Pubblicato da il 18 Luglio 2013

La scoperta di antichi documenti  cambia la storia ed è occasione per riconciliare due comunità.

 1-Volta

Intorno al 1255 a Castel della Pieve della Diocesi di Chiusi e giurisdizione di Perugia, Mostiola, moglie di Antonio Villa, rimane in stato interessante e come tutte le madri del mondo viene presa da apprensione per un sogno ricorrente in cui partoriva un bambino che portava sulle spalle una chiesa diroccata.

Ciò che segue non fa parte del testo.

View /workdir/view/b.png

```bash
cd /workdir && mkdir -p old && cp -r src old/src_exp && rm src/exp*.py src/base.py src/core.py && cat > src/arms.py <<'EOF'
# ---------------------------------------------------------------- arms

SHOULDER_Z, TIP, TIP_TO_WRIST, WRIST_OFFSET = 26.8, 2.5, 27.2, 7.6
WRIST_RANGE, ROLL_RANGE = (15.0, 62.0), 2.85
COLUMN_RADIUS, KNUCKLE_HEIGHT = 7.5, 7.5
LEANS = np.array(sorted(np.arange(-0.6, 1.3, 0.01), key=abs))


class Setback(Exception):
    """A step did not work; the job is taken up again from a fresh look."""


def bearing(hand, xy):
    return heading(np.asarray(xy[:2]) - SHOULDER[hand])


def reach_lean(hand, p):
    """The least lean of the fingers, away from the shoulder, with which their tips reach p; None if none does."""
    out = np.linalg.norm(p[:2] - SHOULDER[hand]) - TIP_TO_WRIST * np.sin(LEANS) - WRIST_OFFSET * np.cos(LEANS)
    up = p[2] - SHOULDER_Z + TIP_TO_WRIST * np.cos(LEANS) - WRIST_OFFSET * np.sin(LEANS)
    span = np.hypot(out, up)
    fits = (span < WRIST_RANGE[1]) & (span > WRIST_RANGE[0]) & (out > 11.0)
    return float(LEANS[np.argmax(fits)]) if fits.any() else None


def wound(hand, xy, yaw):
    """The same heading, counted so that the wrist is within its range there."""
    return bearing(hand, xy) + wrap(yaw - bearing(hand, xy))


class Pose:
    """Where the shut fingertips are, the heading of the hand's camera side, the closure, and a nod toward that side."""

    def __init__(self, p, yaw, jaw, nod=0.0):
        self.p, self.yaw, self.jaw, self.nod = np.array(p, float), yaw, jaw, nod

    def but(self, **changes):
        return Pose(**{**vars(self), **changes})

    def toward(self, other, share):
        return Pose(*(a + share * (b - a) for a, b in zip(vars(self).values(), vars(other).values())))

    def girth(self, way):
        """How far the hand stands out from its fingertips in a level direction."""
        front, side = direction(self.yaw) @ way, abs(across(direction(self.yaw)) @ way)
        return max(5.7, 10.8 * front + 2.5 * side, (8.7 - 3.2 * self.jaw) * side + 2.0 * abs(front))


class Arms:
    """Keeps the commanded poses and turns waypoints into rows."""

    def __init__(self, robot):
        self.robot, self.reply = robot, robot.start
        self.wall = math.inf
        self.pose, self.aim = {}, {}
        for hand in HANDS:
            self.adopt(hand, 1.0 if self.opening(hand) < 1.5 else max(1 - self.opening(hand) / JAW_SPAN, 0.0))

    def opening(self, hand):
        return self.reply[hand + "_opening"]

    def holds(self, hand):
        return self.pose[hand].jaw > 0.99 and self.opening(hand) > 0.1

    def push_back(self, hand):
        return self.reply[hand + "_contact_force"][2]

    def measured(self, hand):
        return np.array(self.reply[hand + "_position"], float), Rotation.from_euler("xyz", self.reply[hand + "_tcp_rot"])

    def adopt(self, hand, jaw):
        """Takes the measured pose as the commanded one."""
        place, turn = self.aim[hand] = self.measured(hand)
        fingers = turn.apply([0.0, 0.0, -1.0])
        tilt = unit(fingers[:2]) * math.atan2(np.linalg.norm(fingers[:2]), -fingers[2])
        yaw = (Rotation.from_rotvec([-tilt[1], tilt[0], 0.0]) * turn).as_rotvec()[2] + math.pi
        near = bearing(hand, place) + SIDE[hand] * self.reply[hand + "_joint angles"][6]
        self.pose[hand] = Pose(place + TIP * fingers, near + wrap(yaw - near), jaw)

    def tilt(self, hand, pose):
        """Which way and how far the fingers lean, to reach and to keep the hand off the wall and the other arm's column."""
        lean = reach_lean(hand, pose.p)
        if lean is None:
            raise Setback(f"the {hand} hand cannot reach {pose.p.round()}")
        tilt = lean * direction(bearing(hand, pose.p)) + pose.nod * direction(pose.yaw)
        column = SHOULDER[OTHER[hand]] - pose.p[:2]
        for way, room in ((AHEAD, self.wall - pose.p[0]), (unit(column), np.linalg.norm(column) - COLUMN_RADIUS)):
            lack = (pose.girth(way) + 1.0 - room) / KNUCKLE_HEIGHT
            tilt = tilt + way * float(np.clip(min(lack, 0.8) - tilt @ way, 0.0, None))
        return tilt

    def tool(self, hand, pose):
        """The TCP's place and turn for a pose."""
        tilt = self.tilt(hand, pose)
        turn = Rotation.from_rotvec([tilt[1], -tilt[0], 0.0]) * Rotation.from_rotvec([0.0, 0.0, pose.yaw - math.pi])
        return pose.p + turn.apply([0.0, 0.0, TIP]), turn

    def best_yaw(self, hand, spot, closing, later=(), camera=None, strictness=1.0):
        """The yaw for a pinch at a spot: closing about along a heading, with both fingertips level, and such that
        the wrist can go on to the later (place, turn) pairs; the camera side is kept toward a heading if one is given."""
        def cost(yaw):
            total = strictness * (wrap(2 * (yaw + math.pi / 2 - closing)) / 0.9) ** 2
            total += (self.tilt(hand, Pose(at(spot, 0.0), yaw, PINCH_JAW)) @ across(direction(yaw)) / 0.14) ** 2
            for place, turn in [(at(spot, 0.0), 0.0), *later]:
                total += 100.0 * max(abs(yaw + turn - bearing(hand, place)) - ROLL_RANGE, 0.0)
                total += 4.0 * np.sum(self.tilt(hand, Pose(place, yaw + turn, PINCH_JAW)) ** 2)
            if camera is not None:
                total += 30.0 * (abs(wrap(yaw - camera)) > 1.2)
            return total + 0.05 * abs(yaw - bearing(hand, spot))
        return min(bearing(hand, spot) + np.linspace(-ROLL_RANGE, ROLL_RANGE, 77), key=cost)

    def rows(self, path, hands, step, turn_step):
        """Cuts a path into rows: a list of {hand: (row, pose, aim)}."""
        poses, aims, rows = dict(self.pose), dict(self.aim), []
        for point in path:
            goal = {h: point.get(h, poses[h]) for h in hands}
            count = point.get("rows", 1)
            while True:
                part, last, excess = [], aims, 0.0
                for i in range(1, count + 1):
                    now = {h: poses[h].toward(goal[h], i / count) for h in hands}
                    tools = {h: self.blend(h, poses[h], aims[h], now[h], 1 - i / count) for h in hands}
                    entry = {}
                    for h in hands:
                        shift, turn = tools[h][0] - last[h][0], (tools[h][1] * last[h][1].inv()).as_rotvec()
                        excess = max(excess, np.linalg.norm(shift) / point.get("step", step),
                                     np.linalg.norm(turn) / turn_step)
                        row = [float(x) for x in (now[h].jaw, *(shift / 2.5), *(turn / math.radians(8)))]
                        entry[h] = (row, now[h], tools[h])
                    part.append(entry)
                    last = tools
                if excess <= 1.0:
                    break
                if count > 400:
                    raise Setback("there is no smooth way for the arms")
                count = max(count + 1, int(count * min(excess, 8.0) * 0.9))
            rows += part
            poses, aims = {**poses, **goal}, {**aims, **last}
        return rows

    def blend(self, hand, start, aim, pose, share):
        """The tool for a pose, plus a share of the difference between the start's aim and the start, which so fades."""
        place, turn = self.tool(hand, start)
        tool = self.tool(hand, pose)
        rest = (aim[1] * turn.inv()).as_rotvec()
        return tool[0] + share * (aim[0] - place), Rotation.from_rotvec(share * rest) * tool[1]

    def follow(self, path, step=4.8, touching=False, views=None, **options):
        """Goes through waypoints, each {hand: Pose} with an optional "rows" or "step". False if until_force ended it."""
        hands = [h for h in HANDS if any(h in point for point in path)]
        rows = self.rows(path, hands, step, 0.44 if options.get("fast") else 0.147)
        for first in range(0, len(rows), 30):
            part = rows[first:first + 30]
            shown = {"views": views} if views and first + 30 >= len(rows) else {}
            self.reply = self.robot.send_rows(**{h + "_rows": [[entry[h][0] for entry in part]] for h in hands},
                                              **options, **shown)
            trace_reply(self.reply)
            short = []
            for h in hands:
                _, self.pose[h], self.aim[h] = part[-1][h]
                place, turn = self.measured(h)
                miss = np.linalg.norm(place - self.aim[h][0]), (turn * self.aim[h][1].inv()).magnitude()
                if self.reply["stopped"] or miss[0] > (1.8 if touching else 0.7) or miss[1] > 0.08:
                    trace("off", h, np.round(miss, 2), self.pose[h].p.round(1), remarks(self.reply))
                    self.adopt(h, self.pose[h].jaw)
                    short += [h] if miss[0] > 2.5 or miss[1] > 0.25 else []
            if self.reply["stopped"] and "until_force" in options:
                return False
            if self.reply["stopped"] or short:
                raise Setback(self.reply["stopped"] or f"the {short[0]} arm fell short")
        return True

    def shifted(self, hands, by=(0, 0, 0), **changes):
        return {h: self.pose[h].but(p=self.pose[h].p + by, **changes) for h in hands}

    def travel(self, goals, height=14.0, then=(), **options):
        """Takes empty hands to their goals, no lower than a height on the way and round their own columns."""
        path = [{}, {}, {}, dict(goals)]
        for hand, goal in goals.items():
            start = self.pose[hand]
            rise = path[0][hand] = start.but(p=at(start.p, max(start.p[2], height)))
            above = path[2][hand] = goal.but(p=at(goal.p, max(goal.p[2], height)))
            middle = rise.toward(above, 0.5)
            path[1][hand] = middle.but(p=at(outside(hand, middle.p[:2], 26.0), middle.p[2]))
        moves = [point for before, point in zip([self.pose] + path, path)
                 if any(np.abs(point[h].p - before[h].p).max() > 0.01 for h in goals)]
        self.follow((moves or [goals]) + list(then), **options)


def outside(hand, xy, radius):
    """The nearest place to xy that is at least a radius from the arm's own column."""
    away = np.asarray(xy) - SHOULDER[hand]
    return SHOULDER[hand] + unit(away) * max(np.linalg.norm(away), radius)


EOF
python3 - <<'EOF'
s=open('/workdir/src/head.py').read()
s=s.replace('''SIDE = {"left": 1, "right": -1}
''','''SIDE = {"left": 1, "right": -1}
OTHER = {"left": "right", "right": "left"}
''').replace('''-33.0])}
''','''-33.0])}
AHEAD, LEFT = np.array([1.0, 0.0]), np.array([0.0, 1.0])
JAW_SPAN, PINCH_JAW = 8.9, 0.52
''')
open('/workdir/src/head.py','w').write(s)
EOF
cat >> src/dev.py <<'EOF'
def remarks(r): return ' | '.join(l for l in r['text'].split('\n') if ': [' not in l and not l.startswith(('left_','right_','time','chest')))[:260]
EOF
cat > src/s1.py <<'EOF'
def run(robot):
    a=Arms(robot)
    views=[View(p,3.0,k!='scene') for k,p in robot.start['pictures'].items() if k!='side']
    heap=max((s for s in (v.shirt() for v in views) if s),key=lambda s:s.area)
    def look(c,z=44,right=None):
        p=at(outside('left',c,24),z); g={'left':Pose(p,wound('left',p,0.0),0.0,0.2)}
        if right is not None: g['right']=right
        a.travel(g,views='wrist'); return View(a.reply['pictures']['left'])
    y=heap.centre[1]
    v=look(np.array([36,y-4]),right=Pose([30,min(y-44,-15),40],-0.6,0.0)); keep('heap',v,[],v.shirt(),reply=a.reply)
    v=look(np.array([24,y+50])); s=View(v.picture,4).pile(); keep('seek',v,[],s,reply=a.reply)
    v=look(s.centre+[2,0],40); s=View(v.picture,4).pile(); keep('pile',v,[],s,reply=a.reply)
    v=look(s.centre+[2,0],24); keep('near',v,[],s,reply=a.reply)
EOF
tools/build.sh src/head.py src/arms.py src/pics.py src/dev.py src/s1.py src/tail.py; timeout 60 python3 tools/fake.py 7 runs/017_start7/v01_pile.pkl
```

Per saperne il significato si rivolge ad un eremita mendicante che in quei giorni chiedeva l’elemosina proprio a Castel della Pieve. Questi interpreta il sogno in chiave mistica (e non poteva essere diversamente) e le dice che partorirà un figlio      che avrebbe ricostruito una chiesa e sarebbe stato un uomo di grande santità.

Mostiola si sente rassicurata da questa interpretazione e quindi si rasserena. Giunta però al parto, la sera prima, sogna un giglio rosso e pensandolo un cattivo presagio viene presa di nuovo da una profonda malinconia.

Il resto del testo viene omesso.